Investigating exocyst inhibition for reducing neuronal pathophysiologies associated with Alzheimer’s disease

Abstract

Alzheimer’s disease (AD) is a progressive neurodegenerative disorder and the leading cause of dementia among older adults. It is characterized by memory loss, cognitive decline, and hallmark features such as amyloid beta (Aβ) plaques, tau tangles, and metabolic dysfunction. While Aβ accumulation results from amyloidogenic cleavage of the amyloid precursor protein (APP), the upstream trafficking mechanisms that regulate this process remain unclear. The exocyst complex, an evolutionarily conserved eight-protein vesicle tethering complex, has been proposed to guide APP trafficking and support neuronal homeostasis.
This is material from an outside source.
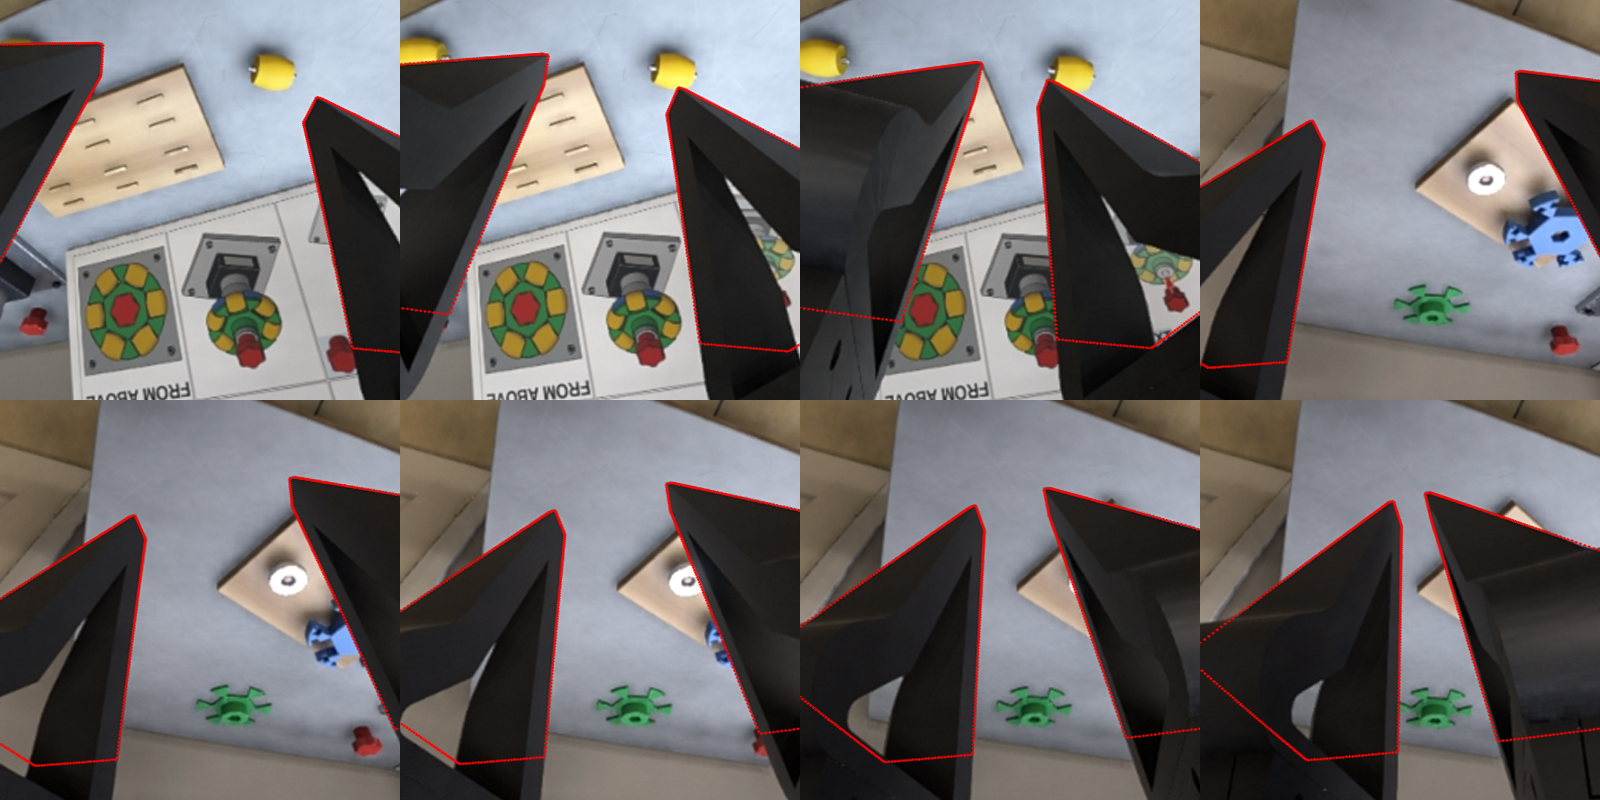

This study investigates the role of the exocyst in modulating APP processing and AD-related phenotypes in differentiated SH-SY5Y neurons expressing familial APP mutations (Swedish and Indiana). Using genetic knockdown of Exoc5 and pharmacological inhibition with Endosidin2 (ES2), we examined effects on endosomal morphology, Aβ production, tau phosphorylation, metabolic function, and gene expression. Our findings demonstrate that exocyst disruption did not rescue APP-induced dysfunction but instead exacerbated endosomal defects, mitochondrial impairment, and expression of genes associated with apoptosis and inflammation. These results suggest that the exocyst complex is essential for neuronal integrity and that its inhibition may worsen rather than alleviate AD-related cellular pathologies.